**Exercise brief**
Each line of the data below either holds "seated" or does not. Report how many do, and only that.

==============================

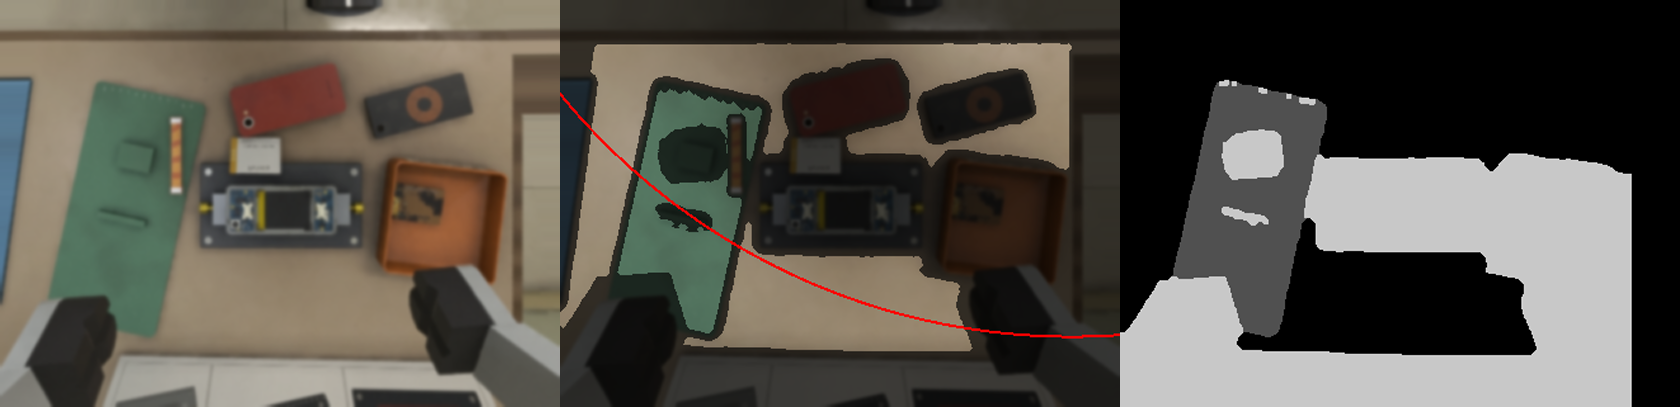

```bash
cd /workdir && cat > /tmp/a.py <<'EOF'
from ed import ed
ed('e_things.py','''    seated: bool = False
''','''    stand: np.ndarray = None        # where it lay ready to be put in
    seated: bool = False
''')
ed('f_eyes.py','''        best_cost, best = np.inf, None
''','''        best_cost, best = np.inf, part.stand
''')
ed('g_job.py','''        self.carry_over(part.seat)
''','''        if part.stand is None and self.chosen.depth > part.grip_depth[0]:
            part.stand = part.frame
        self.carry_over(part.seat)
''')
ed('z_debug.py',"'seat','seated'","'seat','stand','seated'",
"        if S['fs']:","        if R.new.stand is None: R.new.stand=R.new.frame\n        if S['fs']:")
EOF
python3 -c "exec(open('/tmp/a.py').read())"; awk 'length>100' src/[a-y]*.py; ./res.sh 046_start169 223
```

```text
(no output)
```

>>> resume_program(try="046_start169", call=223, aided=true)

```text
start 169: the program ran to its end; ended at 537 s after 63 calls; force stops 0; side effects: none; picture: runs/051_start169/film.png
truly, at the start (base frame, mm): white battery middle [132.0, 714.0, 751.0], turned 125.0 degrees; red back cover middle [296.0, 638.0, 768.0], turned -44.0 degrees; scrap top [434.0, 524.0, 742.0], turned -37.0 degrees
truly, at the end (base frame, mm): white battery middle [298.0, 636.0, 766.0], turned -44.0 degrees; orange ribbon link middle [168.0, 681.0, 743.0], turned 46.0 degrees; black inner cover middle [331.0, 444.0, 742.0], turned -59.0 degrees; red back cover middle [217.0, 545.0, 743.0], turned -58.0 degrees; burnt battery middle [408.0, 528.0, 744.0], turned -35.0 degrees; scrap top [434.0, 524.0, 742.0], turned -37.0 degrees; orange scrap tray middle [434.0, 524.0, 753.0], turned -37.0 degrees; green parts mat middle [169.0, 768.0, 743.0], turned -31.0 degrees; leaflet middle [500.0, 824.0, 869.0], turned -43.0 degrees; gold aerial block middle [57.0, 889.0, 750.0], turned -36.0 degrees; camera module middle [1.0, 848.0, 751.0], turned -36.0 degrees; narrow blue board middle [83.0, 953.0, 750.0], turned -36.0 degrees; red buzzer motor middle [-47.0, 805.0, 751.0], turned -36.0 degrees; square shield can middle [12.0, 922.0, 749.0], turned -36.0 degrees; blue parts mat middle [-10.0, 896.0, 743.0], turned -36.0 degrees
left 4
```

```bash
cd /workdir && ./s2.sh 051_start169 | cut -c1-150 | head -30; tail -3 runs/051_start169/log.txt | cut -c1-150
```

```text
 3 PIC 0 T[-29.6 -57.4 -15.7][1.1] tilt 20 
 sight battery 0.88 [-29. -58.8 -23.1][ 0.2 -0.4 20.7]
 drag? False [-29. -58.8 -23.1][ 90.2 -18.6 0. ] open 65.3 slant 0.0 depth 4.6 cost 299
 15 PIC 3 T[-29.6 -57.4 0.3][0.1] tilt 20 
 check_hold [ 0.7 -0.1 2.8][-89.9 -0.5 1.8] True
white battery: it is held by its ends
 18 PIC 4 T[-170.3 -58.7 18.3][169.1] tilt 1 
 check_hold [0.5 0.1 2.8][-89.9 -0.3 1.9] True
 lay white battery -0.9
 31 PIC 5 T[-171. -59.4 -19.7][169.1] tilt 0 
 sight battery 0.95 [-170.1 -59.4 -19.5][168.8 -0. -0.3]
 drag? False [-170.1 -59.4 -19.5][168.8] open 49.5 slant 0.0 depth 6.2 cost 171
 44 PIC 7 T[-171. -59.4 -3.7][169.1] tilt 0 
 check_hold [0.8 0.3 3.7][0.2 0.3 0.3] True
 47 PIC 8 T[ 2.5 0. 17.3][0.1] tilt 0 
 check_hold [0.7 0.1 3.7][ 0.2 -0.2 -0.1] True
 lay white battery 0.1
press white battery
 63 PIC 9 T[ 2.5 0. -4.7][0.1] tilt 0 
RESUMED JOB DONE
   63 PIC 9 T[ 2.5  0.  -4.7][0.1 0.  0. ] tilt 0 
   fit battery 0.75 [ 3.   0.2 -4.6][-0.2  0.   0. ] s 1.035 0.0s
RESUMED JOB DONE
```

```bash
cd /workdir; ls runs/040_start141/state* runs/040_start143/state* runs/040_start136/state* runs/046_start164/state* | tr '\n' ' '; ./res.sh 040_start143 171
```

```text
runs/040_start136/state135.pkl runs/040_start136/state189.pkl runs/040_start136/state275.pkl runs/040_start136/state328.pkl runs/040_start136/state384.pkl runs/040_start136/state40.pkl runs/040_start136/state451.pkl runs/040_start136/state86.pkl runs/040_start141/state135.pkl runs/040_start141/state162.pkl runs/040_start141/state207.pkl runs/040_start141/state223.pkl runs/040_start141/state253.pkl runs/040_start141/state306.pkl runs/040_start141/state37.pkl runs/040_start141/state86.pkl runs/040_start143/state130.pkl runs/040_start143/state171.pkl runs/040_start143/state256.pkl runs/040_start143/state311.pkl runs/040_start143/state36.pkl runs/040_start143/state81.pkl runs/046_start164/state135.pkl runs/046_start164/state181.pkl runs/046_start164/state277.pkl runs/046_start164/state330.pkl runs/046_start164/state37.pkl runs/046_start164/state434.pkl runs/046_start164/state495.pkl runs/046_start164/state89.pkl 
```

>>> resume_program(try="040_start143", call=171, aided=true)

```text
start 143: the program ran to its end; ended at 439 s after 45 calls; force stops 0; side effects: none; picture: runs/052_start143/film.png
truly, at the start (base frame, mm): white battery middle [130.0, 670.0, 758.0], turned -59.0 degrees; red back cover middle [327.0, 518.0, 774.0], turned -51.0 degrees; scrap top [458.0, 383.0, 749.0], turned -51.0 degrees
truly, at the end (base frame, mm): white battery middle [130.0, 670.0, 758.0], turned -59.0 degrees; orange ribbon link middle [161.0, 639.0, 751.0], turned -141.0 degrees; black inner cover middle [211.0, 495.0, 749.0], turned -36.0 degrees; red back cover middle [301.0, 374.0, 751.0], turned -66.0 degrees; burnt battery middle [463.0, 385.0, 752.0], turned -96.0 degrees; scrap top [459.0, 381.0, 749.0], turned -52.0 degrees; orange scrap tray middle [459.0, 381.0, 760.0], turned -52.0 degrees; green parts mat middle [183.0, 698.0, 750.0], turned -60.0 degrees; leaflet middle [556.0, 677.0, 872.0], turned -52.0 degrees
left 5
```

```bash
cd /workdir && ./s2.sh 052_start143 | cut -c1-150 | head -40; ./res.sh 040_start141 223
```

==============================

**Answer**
3